Par L'Economiste | Edition N°:4413 Le 04/12/2014 | Partager

- Tous responsables…
Dès les premières précipitations hivernales, la situation devient insoutenable. Entre les routes qui s’affaissent dans le Sud, les ponts qui s’effritent, les maisons qui s’effondrent, les accidents et autres noyades d’écoliers, de portés disparus… c’est dramatique. Maintenant, au lieu de pleurer les morts et les vestiges d’ouvrages d’art…. faut s’arrêter un moment, diligenter une enquête et délimiter les niveaux de responsabilité, tant à l’échelle locale que nationale. Cette catastrophe nous interpelle tous, car nous sommes tous responsables: médias, société civile, agents d’autorité, délégués de l’équipement, protection civile, gendarmerie, élus locaux, architectes, bureaux de contrôle, bureaux d’études, entrepreneurs. Les ministres de tutelle doivent aussi se mobiliser, donner l’exemple et sanctionner leurs représentants impliqués dans ce laisser-aller. 
Je suggère aussi que l’Etat décide un jour de déployer l’armée dans ce genre de catastrophe. Car  l’une des missions fondamentales des armées dans le monde n’est pas tant de mener des guerres, mais de sauver des vies à travers la mobilisation dans les catastrophes naturelles.
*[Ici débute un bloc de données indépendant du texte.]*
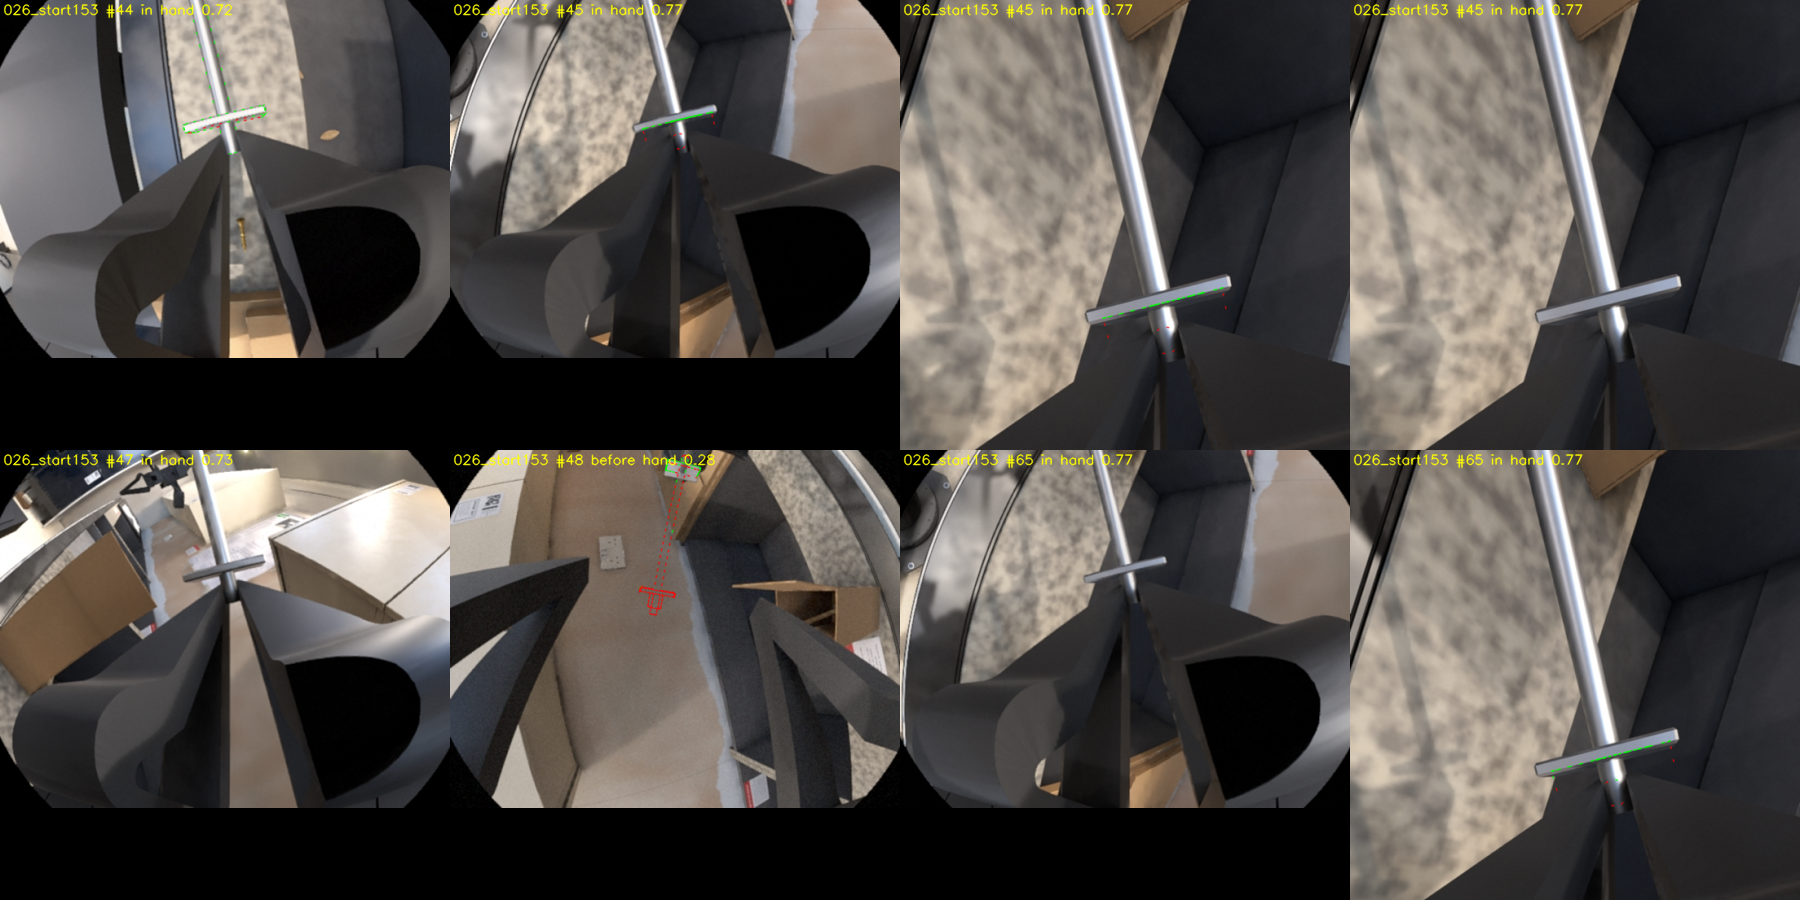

Ce n’est pas pour rien que ce corps militaire dispose d’ingénieurs dans le génie civil ou les transmissions ou encore des médecins spécialistes très doués.  Ces compétences qui restent dans les casernes doivent aussi apporter de l’aide à la population. Et je n’en doute pas un moment, ils seront ravis de le faire!
A.R.

- Médias vs réseaux sociaux
Je suis extrêmement affligé de voir le très peu de solidarité dont font preuve les Marocains envers leurs concitoyens au Sud. Pas un avis de condoléances aux familles des victimes, ni aux JT ni pendant le derby le week-end dernier… Les Marocains manifestent régulièrement  pour la cause palestinienne (ce qui est fort louable), mais qu’en est-il du malheur de leurs concitoyens? Est-ce que la couverture médiatique médiocre à laquelle ont eu droit les régions sinistrées est la cause de ce désintérêt, ou bien les journalistes eux-mêmes (étant des citoyens comme les autres) sont désintéressés comme le reste de leurs concitoyens? L’abondance en images sur les réseaux sociaux donne plutôt l’impression que ça n’a rien à voir avec la couverture médiatique… pourquoi donc nous ne sommes plus solidaires?
L.M.

- Appel à la solidarité nationale
Ne serait-il pas opportun de lancer une opération nationale de participation à l’aide des zones sinistrées? 10 DH par personne, cela représenterait un peu près de 300 millions de DH de fonds collectés. La Fondation Mohammed V pourrait s’occuper de cette opération de solidarité. Un emprunt national pourrait être également lancé pour financer le tunnel de Tichka? Les Chinois pourront nous aider à le construire en moins de 5 ans.
C.M.

- Des routes en papier!
Les pluies diluviennes qui se sont abattues sur le Maroc ont mis à nu la vraie qualité du réseau routier au Maroc. Il est vrai que le Royaume fait partie des pays les mieux lotis en la matière en Afrique, mais même si le réseau s’est nettement élargi ces dernières années, la qualité n’a pas vraiment suivi. Regardez le nombre de routes qui se sont fissurées après seulement quelques gouttes de pluie. Celles qui ont subi les inondations ont carrément été arrachées par les eaux. Ceci est aussi valable pour les constructions qui ont très vide cédé (maisons, ponts,…). Le Maroc ne peut avancer avec des infrastructures low cost qu’il faut à chaque fois restaurer moyennant des coûts colossaux, et qui mettent en danger la vie des citoyens. Une sérieuse remise en question doit s’opérer. Ceux qui ont triché dans les gros œuvres «bricolés» ne doivent pas s’en tirer impunément.
A.Y.

Enquête sur BIM: Et la liberté de commerce?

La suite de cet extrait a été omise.